Autor: L. A. José Luis Hernández Tlapala
No cabe duda que los fenómenos astronómicos siempre han tenido cierta influencia en nuestra cosmogonía. No solamente porque nuestros mitos siempre han buscado explicarlos, sino porque de muchos de ellos inferimos consecuencias sobre nuestras vidas, nuestras actitudes y personalidades.
Eso sucede, en muchos sentidos, con los equinoccios, el momento en que se presenta un cambio de estación, la primavera o el otoño. En México, y en gran parte de América, es particularmente reconocido el equinoccio de primavera, pues desde hace tiempo se generalizó la costumbre de ir a “cargarse de energía” a los antiguos centros ceremoniales durante este acontecimiento natural, que sucede en el mes de marzo.

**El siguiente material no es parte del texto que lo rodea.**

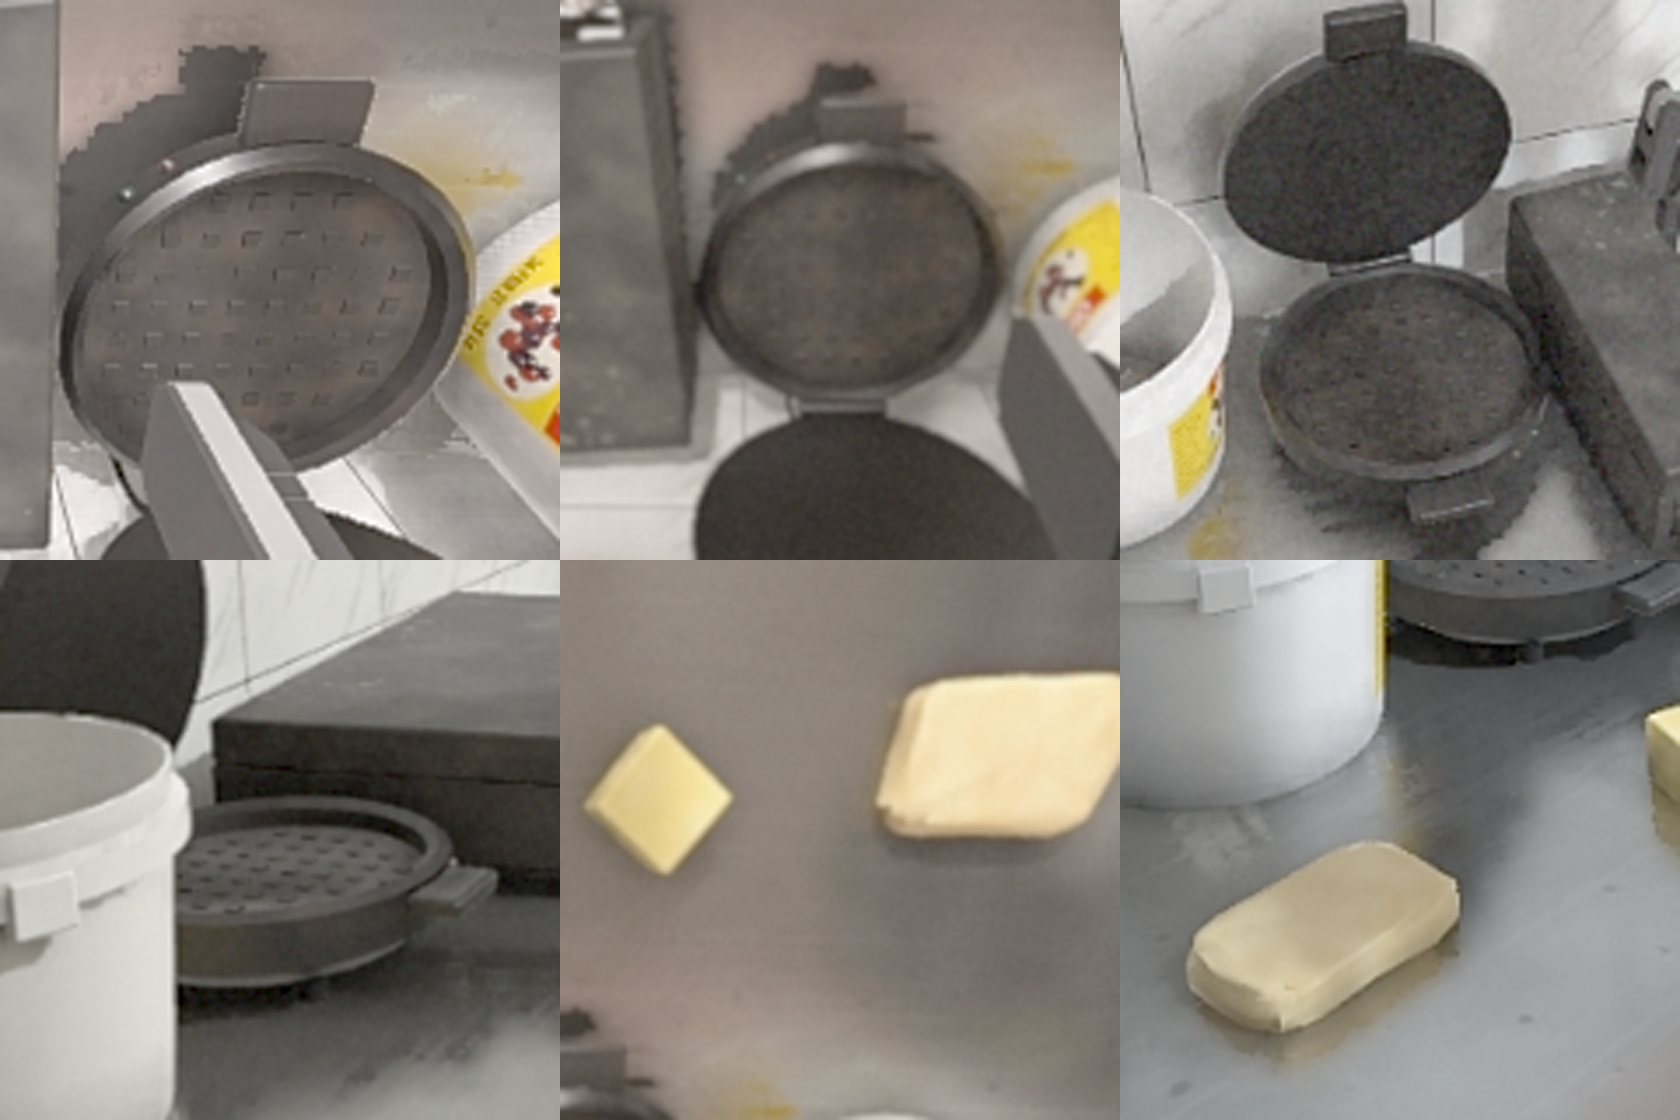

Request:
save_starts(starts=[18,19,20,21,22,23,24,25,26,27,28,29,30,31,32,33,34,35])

Cada año, en este mes, nos preparamos para recibir a la primavera. El día en que al irse poniendo el sol, sus rayos proyectan sobre la cara norte del Templo de Kukulkán, en Chichén Itzá, en el estado de Yucatán, un juego de luces y sombras en uno de sus costados.
Según la tradición, se trata del Dios Kukulkán, que con forma de serpiente emplumada desciende desde el cielo hasta la tierra por los 91 peldaños que conforman las escalinatas de esa pirámide. Kukulkán fue el nombre dado por los mayas al Quetzalcóatl del altiplano americano.